When one has the wherewithal such as the Gateses’ can muster to put their considerable wealth to a good cause in seeking to understand a difficult situation and search for an earnest solution, I think it calls for one to pay attention.

The couple describes themselves as big fans of the Sustainable Development Goals, which inspired establishment of the Goalkeepers initiative to accelerate progress toward them.

Thus the Data Report, which cites how progress in poverty eradication around the world has come in waves.

It notes how the first wave centred on China; the second wave centred on India. As a result of successes in Asia, the geography of poverty is changing: Extreme poverty is becoming heavily concentrated in sub-Saharan African countries.

Elsewhere, The Economist observes that the population of sub-Saharan Africa was 180 million in 1950. By 2050 it will be 2.2 billion, a surge that will not necessarily leave people without food but will hamper development.

86 per cent of the extremely poor people in the world are projected to live in south of the Sahara. Therefore, the world’s priority for the next three decades should be a third wave of poverty reduction in Africa.

Thus, as the Goalkeepers Report suggests, "To continue improving the human condition, our task now is to help create opportunities in Africa’s fastest-growing, poorest countries.
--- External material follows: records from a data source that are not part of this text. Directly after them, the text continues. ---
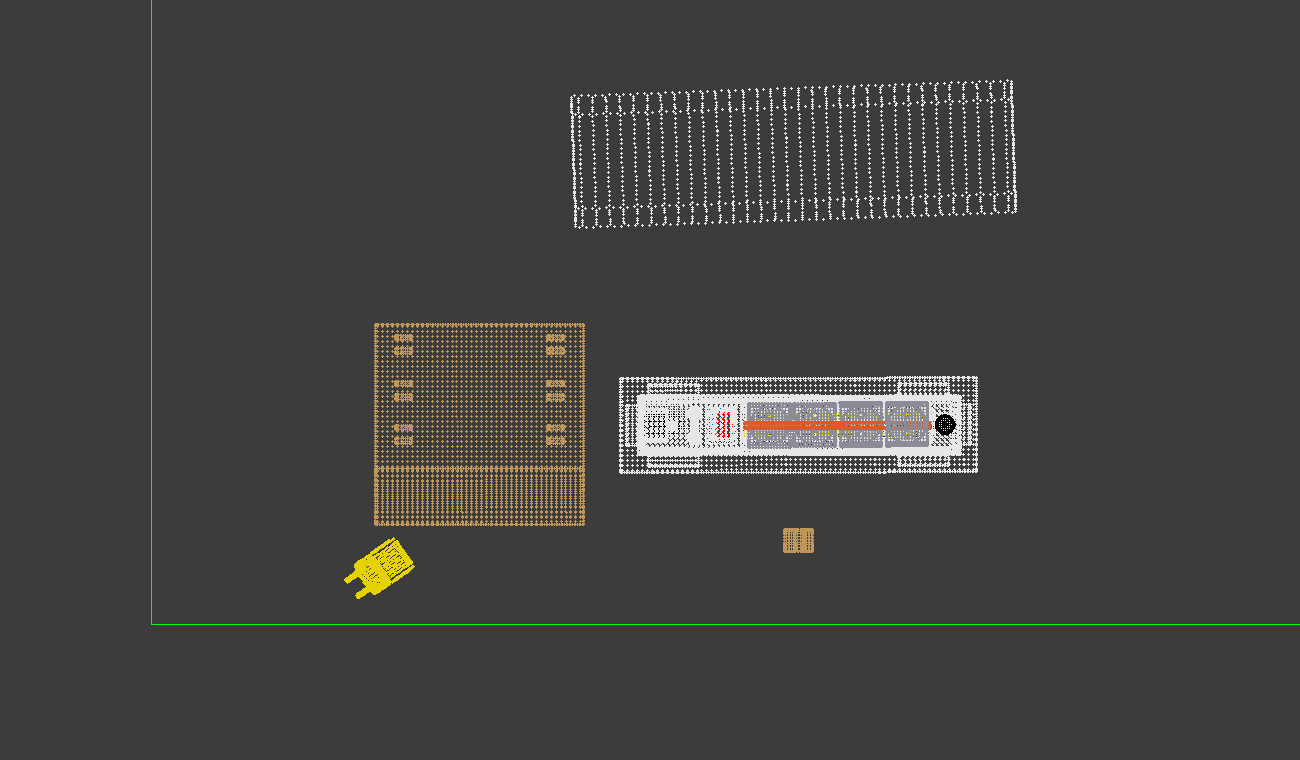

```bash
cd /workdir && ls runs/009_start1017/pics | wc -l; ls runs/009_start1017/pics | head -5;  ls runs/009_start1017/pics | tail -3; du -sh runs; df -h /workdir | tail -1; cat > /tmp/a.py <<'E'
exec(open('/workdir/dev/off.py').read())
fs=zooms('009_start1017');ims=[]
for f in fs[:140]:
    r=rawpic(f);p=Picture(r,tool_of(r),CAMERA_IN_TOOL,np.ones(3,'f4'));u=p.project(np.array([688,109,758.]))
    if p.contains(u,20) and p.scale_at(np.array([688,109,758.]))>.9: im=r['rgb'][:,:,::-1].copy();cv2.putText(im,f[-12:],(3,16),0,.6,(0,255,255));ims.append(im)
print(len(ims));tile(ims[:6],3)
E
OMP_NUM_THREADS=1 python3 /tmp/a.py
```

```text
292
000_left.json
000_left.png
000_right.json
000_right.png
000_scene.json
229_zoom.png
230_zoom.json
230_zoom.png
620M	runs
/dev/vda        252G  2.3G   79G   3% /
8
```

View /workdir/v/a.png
This means investing in young people. Specifically, it means investing in their health and education, or what economists call ‘human capital.’”
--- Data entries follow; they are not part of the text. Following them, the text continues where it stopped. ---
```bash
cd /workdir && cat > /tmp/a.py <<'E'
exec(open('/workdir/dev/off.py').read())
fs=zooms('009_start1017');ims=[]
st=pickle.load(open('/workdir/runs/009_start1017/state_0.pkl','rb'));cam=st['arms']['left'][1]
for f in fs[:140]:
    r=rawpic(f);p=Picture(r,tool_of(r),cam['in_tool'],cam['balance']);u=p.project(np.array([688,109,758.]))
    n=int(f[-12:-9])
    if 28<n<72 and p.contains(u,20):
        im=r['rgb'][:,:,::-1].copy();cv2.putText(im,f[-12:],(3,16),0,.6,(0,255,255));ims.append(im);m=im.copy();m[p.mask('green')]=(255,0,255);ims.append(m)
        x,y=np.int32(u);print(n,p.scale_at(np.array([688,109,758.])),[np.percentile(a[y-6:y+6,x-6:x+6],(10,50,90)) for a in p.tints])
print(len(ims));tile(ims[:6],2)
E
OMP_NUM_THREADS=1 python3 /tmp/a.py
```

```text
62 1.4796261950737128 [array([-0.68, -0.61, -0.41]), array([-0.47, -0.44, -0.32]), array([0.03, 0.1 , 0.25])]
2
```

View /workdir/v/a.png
Noting that nearly 60 per cent of Africans are under the age of 25, it explains how human capital, which includes knowledge and skills of the population, is a prerequisite for economic development.
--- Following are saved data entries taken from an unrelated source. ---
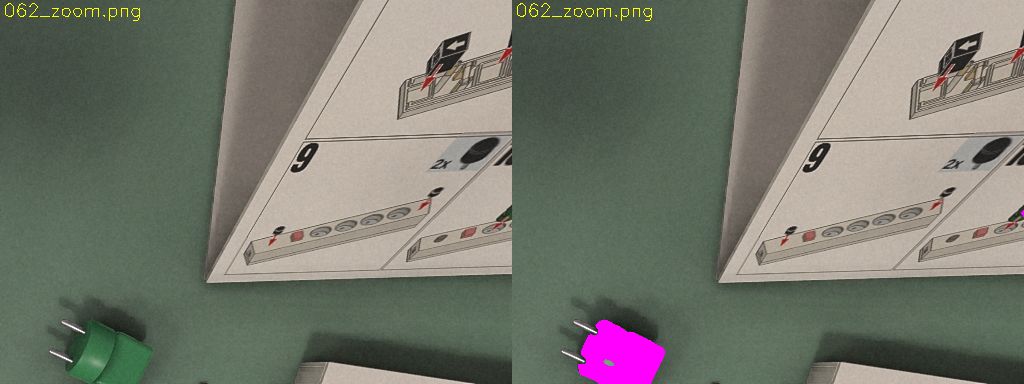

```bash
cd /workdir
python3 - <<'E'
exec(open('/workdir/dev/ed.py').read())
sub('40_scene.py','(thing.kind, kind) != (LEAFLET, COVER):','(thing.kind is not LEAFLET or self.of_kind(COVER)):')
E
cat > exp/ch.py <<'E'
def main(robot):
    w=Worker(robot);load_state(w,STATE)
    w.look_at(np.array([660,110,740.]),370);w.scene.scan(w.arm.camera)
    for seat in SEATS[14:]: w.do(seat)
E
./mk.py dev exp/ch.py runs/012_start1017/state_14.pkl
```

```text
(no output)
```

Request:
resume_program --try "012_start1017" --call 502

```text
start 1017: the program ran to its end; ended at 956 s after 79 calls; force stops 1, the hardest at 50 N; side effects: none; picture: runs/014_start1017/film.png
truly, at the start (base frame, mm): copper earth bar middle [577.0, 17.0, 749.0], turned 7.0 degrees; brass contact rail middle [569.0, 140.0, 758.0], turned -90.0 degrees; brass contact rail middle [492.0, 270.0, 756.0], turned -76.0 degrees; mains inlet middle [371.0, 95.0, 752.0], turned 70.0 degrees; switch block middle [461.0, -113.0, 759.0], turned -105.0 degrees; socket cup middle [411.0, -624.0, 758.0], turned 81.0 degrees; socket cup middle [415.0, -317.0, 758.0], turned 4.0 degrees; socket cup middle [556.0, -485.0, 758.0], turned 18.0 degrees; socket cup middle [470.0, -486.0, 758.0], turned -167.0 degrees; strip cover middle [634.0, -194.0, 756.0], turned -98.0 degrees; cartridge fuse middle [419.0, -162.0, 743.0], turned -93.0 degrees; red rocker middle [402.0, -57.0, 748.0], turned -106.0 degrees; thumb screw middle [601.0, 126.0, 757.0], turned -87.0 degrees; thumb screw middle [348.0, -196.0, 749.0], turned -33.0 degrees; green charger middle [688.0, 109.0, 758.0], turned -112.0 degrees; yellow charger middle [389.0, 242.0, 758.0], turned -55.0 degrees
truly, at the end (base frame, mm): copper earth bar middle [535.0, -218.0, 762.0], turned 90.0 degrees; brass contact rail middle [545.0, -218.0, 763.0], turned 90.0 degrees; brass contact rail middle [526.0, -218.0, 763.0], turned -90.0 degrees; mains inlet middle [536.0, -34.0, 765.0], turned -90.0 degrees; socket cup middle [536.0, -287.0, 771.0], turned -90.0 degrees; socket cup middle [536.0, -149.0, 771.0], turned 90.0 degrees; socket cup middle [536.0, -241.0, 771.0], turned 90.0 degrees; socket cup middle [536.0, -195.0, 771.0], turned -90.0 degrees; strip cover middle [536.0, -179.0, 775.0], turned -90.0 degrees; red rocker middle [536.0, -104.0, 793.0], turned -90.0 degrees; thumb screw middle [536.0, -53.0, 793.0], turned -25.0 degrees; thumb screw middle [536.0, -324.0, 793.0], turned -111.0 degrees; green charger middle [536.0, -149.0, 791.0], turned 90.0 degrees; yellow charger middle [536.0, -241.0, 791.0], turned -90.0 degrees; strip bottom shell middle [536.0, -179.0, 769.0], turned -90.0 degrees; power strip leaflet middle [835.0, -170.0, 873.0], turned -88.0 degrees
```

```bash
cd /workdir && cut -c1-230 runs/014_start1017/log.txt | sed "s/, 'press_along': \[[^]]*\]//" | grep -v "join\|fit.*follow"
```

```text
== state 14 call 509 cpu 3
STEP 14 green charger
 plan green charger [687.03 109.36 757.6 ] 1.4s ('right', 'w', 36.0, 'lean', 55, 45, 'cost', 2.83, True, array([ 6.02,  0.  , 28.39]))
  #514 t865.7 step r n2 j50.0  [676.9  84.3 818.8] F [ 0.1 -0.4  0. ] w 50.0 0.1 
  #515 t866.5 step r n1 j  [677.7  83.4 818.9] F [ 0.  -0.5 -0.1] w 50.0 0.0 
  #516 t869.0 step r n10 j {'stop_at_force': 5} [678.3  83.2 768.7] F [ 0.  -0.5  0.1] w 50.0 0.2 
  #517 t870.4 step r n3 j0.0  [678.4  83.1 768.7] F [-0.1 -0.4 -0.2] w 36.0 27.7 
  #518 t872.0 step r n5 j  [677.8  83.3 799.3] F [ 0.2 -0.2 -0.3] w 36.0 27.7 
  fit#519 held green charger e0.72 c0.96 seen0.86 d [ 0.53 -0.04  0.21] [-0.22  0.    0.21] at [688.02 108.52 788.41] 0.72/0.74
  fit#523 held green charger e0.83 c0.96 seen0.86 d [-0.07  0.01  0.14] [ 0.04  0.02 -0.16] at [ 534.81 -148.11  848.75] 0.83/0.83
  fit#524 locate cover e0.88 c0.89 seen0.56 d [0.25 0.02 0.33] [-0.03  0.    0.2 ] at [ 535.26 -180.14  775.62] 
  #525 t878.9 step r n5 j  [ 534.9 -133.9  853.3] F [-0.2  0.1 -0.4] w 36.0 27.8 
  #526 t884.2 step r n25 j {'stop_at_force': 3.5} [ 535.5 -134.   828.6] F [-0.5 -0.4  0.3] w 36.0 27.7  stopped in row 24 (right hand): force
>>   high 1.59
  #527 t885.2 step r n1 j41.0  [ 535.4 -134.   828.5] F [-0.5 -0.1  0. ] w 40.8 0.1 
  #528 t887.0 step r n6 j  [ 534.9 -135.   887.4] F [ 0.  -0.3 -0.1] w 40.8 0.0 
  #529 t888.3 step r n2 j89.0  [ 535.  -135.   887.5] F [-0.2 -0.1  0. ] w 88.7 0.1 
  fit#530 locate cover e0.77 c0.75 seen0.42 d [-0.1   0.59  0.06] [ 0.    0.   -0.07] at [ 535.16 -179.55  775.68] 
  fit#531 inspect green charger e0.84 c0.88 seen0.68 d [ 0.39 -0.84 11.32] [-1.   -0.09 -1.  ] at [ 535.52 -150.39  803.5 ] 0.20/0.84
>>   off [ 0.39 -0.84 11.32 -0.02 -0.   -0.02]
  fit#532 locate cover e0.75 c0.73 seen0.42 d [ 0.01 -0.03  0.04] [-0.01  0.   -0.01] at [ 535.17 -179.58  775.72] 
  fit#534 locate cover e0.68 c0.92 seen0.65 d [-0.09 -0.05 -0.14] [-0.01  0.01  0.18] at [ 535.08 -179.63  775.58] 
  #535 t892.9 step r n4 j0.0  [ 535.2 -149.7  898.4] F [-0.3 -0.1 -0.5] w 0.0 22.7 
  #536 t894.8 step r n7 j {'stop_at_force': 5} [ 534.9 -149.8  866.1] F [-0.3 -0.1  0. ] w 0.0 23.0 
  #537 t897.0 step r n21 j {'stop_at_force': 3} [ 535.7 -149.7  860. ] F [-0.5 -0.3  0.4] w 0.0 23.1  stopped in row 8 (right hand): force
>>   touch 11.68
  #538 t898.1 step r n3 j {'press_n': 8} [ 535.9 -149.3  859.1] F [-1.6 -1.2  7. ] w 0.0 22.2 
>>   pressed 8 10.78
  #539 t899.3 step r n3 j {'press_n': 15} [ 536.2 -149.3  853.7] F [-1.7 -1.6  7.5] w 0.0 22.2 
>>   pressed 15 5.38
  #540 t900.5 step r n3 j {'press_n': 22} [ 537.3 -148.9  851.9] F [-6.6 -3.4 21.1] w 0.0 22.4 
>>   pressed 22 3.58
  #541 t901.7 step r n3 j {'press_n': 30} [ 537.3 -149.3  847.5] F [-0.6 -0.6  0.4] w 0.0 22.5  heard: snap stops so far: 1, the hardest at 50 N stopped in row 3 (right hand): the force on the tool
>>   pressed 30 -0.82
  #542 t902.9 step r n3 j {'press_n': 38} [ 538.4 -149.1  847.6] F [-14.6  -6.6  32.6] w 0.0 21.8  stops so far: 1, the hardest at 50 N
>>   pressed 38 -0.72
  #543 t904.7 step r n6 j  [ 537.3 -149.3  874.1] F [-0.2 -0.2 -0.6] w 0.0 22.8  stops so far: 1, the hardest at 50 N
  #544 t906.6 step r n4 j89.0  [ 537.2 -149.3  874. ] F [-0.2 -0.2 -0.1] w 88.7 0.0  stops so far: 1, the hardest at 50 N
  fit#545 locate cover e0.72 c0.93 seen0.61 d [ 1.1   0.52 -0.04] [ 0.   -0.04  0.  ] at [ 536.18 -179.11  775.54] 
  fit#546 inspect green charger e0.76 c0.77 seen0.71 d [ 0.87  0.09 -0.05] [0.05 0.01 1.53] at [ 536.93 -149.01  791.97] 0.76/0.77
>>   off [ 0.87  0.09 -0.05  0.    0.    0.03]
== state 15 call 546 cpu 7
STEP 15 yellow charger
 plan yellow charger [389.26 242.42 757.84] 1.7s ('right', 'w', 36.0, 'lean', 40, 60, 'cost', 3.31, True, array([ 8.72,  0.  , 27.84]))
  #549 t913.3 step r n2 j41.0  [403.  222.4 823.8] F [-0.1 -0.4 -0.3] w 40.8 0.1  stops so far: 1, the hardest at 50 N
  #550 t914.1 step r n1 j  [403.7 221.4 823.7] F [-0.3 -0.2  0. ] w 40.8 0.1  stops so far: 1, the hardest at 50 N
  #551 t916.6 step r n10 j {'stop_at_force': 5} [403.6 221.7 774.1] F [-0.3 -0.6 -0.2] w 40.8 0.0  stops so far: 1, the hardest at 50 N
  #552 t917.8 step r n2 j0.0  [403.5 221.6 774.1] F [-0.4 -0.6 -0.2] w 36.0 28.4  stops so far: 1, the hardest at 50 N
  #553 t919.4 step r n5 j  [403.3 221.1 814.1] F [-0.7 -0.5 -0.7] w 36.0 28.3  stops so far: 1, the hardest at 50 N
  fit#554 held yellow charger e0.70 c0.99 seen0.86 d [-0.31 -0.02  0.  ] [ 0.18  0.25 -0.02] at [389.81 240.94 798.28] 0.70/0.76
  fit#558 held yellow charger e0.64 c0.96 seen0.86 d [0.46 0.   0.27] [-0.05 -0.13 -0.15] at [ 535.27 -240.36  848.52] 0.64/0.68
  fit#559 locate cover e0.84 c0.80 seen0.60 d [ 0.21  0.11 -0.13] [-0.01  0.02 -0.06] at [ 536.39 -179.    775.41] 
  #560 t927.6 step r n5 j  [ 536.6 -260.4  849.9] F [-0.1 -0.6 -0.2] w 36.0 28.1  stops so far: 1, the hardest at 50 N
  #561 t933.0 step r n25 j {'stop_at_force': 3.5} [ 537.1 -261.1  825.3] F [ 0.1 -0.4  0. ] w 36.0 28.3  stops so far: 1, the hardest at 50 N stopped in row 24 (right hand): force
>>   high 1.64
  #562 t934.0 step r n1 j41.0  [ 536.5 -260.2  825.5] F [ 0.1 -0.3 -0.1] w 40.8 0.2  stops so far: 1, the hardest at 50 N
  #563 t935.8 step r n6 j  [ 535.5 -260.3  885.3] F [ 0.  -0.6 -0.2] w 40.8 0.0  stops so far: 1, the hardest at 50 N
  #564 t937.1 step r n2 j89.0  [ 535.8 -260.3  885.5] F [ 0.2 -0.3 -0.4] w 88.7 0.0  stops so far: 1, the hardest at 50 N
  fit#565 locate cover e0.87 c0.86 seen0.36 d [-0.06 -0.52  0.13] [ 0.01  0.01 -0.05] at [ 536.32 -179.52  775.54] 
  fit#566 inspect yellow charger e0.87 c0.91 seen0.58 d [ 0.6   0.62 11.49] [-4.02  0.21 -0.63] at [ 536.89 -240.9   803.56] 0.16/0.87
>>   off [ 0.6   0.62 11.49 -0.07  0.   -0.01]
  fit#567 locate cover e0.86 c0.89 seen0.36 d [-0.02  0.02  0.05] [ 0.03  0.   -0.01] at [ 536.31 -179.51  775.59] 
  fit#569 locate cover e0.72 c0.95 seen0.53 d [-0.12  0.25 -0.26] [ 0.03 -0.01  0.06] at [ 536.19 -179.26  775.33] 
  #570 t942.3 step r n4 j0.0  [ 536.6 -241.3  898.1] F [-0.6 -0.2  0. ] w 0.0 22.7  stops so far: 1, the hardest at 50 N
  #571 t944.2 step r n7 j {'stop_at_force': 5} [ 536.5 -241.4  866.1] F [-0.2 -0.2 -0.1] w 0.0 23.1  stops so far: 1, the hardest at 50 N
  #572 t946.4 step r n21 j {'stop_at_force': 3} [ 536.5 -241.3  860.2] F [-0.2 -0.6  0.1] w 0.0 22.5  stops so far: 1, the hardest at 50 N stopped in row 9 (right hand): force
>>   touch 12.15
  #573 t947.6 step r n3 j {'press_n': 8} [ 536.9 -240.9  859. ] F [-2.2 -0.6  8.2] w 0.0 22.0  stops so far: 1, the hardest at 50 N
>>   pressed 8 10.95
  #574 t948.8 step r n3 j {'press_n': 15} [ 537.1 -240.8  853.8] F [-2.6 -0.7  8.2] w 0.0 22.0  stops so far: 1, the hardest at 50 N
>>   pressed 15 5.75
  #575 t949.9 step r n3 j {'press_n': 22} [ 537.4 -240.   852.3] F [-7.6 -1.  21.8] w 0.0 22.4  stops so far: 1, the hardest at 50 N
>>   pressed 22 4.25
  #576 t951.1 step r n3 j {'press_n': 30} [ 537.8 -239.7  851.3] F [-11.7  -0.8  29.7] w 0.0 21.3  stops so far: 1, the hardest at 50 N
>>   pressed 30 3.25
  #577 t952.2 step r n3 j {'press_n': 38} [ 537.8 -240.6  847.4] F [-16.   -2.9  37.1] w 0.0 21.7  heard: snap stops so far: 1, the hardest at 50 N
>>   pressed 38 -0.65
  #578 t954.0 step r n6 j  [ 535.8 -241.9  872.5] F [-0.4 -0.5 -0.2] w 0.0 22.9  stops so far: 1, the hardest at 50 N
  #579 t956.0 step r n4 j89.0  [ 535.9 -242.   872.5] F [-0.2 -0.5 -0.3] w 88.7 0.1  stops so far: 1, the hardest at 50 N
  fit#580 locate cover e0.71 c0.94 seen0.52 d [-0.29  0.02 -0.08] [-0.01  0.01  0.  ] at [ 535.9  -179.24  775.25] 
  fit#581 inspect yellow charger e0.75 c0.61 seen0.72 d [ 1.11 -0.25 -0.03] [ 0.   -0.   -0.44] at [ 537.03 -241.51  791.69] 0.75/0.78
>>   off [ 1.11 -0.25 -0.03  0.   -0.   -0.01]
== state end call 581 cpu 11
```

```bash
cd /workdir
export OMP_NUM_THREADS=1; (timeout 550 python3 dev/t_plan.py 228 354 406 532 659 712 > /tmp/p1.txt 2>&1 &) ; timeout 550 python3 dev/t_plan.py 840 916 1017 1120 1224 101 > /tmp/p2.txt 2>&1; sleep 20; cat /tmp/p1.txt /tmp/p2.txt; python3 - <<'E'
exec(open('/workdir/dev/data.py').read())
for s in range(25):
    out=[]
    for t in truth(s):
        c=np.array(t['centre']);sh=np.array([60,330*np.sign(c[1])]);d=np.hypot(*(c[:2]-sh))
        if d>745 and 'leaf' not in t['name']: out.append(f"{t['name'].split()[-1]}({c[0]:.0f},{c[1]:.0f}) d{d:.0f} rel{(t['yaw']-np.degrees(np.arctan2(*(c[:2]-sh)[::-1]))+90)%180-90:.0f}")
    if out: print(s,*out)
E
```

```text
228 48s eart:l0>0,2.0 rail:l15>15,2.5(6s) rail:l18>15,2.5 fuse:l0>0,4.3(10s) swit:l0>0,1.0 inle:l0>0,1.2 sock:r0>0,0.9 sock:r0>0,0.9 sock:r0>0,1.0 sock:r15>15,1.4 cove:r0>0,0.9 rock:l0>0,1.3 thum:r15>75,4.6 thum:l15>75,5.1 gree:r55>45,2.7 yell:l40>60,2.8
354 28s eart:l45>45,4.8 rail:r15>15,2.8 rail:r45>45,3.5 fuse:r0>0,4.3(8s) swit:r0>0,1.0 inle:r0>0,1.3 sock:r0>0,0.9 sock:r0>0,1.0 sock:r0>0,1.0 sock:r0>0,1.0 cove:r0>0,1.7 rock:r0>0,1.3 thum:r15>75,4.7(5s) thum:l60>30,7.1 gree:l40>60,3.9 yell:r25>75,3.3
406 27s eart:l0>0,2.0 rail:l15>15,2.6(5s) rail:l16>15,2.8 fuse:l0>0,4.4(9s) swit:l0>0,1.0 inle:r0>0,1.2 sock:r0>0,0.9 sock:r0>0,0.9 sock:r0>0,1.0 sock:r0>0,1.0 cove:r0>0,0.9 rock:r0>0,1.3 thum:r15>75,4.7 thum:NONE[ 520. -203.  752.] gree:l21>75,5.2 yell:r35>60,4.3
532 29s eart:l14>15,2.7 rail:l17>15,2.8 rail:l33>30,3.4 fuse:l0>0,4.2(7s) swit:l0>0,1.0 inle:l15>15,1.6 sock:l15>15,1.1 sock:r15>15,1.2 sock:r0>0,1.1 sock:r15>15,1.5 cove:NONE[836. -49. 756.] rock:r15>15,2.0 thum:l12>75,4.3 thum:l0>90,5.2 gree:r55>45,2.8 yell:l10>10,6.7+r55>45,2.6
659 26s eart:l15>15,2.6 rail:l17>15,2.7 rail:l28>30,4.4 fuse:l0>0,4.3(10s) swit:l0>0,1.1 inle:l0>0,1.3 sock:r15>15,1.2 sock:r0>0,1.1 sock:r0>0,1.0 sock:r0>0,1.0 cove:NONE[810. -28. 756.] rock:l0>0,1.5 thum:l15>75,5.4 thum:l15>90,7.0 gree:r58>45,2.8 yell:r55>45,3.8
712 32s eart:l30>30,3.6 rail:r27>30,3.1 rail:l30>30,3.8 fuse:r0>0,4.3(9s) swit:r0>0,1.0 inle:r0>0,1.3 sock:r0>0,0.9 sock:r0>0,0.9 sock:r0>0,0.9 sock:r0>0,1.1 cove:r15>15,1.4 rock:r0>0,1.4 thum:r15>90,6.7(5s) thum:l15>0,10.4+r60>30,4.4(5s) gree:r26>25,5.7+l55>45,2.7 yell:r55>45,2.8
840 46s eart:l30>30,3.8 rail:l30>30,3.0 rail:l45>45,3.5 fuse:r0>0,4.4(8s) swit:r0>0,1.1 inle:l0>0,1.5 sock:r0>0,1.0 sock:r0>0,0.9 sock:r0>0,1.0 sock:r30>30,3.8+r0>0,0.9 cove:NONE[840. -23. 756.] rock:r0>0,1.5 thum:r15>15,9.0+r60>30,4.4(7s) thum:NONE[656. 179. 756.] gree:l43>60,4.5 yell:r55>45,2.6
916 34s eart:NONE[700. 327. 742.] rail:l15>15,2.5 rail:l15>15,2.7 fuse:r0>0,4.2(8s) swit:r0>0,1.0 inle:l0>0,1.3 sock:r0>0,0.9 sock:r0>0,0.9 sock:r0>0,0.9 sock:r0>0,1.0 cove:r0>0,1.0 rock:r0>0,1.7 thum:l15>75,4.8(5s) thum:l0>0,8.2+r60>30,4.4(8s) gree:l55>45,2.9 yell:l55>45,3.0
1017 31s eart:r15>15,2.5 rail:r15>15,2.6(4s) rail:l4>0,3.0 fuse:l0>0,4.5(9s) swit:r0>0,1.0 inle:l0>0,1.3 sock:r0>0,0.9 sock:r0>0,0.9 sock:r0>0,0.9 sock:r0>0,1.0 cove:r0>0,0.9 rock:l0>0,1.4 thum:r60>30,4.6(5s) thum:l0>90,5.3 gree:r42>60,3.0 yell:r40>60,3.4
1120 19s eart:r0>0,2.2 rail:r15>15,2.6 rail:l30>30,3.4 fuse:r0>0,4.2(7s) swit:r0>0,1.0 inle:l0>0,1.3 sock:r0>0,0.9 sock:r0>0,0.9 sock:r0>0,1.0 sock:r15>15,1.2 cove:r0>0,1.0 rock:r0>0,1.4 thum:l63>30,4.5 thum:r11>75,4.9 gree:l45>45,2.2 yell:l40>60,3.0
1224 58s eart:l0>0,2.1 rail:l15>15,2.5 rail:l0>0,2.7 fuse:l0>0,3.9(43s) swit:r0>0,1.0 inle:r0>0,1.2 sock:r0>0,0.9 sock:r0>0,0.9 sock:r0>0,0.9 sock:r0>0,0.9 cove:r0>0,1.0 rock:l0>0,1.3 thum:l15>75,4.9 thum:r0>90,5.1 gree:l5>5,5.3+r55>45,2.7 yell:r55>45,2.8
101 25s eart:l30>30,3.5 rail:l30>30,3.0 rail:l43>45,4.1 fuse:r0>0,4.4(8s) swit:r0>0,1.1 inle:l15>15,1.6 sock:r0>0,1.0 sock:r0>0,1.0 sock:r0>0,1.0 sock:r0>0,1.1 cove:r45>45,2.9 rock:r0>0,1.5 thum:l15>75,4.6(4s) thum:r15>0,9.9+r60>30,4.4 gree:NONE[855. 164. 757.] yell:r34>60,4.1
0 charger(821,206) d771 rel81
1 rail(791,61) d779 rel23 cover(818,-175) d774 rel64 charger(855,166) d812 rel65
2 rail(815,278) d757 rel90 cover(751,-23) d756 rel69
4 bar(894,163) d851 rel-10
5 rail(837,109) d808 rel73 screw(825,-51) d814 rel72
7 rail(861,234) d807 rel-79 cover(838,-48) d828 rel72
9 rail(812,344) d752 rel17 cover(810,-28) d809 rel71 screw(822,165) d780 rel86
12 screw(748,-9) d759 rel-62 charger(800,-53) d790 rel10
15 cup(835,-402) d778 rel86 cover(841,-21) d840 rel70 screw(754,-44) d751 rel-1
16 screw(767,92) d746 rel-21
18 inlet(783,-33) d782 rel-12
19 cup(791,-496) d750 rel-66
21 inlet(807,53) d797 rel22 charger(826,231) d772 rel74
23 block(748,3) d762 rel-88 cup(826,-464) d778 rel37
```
Available data show that differences in health and education levels explain as much as 30 per cent of the variance in per capita GDP between countries.

Consider height, which is a proxy for better health. Studies suggest that every additional centimetre boosts a person’s income by 3.4 per cent. Similarly, every additional year of schooling boosts it by 8 per cent. When these individual effects are added up across a population, they can propel rapid economic growth.

To come back to my incensed friend in the social gathering, his indignation had nothing to do with the philosophical debates on altruism about whether charitable giving achieves its desired effects, or to what extent it need achieve to be declared effective. His was the unbridled African pride and sheer belief in our aptitude to overcome any adversity.

It seems to me the report is in agreement. In the introduction, it mentions the Gateses’ late friend Hans Rosling, the Swedish statistician and international health scholar, who they quote as having described people’s different standards of living using the metaphor of how they travel: From sandals to bicycles to cars to airplanes.

They observe that it may be difficult to imagine millions of young people in the world’s most impoverished countries climbing rapidly up the ladder of success described by Rosling. But the weakness is our imagination, not the young people.

It may be a catchy way of putting it, but it points to the collective need to assist our young people tap on their latent abilities.